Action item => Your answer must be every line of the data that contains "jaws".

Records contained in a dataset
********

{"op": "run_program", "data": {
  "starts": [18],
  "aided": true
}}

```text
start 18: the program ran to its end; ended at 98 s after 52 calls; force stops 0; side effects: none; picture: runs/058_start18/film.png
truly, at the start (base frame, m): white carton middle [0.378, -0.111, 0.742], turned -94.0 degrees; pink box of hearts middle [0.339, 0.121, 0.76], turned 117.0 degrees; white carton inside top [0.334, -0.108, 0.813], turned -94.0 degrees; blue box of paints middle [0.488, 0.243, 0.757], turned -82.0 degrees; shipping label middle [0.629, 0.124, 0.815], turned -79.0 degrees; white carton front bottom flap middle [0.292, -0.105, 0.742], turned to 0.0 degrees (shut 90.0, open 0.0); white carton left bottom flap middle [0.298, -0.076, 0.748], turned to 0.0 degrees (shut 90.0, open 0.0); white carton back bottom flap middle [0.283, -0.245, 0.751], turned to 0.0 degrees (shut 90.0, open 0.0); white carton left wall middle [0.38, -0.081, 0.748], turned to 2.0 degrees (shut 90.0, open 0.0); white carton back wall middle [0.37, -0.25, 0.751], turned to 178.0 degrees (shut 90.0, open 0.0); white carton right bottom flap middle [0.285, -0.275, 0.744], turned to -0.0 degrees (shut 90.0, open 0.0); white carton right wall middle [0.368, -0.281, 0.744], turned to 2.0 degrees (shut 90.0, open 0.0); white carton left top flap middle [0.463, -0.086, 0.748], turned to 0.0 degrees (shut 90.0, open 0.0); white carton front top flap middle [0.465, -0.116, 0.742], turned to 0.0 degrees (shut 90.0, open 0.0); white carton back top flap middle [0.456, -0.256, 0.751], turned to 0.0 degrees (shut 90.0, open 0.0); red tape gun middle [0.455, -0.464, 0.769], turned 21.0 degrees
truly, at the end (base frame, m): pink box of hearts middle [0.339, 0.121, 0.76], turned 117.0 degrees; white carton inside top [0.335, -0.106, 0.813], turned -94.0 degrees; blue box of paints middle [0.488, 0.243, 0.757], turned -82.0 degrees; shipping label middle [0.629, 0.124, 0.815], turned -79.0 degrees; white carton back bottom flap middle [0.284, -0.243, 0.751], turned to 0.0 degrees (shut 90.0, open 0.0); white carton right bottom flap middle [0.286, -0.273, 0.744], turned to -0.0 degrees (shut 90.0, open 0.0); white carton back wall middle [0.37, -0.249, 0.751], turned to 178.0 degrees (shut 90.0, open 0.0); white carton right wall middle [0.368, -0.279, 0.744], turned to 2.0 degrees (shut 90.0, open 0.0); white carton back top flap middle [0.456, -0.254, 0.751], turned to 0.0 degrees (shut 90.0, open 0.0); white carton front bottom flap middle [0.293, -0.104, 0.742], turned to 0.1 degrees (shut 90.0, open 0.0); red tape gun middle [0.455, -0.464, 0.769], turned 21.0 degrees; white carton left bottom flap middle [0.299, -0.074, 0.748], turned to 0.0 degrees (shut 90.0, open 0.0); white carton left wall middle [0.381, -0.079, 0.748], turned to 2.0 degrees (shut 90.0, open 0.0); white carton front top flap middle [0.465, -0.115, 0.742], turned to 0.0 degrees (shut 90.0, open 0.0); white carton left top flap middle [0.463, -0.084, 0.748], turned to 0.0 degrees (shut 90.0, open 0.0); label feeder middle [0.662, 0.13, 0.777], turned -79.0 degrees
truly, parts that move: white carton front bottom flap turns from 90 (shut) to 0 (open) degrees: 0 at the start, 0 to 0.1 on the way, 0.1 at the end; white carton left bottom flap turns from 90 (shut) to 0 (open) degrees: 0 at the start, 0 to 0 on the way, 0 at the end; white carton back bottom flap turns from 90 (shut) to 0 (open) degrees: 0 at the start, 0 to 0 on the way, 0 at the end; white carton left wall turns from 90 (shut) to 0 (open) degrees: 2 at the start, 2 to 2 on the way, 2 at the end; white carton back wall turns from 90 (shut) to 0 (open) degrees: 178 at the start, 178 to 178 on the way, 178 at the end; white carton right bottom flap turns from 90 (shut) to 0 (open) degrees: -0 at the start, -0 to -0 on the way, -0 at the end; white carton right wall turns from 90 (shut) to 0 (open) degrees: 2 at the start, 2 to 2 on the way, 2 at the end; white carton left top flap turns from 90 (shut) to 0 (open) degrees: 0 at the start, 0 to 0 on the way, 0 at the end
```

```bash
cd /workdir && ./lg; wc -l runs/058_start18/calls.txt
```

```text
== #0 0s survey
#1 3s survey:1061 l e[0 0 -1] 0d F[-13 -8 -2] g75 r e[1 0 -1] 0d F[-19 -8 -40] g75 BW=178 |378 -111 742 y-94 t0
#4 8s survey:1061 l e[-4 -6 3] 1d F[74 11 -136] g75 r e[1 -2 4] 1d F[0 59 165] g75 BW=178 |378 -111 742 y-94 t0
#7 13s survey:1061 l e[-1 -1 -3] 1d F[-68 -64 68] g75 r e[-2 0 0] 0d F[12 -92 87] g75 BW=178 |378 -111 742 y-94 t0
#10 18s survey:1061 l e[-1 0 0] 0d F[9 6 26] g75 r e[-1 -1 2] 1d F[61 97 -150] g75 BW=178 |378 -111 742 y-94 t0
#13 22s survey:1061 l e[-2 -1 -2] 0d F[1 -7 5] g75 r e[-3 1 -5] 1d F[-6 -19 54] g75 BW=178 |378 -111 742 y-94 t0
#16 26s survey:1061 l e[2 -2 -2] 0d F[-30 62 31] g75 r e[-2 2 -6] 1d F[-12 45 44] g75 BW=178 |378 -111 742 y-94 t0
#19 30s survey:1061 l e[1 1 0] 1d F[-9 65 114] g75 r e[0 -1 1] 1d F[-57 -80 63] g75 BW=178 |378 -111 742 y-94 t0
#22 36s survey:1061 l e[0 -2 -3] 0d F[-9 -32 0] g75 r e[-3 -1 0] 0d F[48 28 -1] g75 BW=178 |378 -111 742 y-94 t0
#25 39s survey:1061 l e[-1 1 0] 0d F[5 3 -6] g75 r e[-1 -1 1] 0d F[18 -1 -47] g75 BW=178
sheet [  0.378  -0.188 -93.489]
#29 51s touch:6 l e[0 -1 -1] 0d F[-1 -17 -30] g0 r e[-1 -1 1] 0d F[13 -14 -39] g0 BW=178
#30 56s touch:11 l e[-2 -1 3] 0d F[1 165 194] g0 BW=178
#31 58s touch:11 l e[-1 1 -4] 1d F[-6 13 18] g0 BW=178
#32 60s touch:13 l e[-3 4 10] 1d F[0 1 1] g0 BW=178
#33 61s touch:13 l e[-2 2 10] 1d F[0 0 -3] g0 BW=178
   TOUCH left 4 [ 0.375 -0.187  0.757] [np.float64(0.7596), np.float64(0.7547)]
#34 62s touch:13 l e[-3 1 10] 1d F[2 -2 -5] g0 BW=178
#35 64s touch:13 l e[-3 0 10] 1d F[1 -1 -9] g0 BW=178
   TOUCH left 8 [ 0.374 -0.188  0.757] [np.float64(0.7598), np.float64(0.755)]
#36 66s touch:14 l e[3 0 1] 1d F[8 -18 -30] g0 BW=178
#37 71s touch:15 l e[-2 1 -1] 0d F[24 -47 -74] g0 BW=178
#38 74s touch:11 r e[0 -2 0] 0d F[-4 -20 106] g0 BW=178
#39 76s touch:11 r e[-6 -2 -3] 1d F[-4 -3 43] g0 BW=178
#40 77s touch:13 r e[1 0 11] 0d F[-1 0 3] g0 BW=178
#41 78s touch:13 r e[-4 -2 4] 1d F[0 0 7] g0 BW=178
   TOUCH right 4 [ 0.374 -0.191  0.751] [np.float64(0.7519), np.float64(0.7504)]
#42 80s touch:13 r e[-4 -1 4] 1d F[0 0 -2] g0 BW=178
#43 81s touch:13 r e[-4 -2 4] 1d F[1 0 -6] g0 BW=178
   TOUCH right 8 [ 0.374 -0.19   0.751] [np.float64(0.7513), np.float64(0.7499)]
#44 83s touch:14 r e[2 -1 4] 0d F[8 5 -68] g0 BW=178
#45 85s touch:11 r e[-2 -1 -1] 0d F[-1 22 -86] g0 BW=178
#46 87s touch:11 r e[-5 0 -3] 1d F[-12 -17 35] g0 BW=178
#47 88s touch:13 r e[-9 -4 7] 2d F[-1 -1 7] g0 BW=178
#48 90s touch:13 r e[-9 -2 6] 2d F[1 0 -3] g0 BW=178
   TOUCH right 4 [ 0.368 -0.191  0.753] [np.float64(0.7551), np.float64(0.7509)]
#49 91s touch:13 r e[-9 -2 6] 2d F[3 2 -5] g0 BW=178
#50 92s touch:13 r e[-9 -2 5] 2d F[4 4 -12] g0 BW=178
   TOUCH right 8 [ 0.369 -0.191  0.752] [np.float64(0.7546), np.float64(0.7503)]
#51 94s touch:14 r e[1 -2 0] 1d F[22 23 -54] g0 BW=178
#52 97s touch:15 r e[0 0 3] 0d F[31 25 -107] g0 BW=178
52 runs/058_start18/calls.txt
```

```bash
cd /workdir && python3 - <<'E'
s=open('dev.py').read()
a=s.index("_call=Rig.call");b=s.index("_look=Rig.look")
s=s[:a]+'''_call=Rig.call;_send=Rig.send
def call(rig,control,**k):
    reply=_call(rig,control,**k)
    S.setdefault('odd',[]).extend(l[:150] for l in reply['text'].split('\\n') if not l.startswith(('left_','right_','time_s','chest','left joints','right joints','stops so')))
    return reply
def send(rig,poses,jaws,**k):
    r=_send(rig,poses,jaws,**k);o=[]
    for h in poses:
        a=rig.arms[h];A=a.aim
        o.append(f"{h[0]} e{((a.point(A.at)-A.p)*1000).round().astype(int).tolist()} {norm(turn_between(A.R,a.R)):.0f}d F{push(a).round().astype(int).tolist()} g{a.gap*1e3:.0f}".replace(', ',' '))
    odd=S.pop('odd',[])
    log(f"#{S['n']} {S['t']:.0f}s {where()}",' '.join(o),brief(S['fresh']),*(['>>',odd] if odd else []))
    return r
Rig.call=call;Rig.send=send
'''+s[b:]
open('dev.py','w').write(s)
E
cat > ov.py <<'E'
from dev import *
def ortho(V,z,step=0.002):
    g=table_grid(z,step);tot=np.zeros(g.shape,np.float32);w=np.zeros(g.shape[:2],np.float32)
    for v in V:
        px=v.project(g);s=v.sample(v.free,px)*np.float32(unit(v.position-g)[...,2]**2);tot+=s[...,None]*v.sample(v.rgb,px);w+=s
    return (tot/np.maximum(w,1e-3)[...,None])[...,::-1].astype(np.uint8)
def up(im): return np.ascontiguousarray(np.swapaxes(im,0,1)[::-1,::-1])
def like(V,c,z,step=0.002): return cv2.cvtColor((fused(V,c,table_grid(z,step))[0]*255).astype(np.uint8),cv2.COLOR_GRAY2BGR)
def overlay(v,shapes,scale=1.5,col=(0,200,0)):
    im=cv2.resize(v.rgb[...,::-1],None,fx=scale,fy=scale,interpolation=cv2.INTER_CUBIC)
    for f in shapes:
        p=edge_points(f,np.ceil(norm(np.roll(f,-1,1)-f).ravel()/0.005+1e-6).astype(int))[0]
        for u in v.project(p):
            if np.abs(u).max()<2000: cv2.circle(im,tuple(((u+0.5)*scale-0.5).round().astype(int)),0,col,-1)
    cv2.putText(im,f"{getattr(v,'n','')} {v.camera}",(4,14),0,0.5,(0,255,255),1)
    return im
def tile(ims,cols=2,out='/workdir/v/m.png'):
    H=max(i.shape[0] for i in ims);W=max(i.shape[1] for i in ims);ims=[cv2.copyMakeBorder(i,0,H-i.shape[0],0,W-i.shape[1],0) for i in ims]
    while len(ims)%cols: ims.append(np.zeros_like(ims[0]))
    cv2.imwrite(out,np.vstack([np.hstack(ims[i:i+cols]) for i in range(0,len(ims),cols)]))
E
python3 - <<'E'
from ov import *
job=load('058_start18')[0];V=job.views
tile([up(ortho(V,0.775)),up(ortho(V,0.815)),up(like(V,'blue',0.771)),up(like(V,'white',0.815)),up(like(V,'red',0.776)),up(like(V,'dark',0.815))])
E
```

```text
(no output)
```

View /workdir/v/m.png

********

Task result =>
def send(rig,poses,jaws,**k):
    r=_send(rig,poses,jaws,**k);o=[]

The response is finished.